Kmart $2 billion revolver to be priced at Libor plus 350 basis points

By Sara Rosenberg

New York, Jan. 15 - Kmart Corp.'s $2 billion 36-month revolving exit financing facility will carry an interest rate of Libor plus 350 basis points, according to details of the loan which emerged Wednesday.

GE Capital is the administrative agent, GECC Capital Markets Group, Fleet Securities Inc. and Banc of America Securities are the co-lead arrangers and co-bookrunners, Fleet Retail Finance Inc. and Bank of America are co-syndication agents, and GE Capital and Fleet Retail Finance are co-collateral agents.

The revolver will have a letter of credit sub-facility of up to $800 million with an interest rate of Libor plus 350 basis points, according to a filing with the Securities and Exchange Commission.

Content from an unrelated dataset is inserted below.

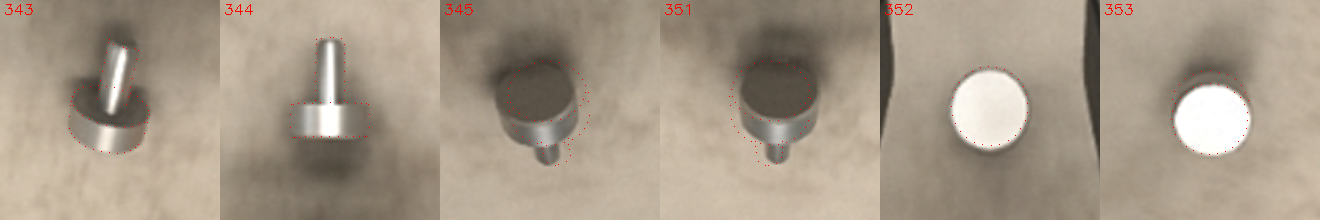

A portion of the facility not to exceed $200 million may take the form of a synthetic term loan facility.

Security for the loan will be the company's inventory.

Proceeds will be used to help fund the company's working capital needs, including borrowings for seasonal increases in inventory.

The exit financing facility would replace the company's current $2 billion DIP facility on the effective date of the reorganization plan.

Kmart plans to emerge from Chapter 11 by April 30, 2003. As of Jan. 1, 2003, the Troy, Mich. discount retailer had no borrowings outstanding and had utilized $345 million of its DIP credit facility for letters of credit. Its total DIP availability as of that date was $1.56 billion.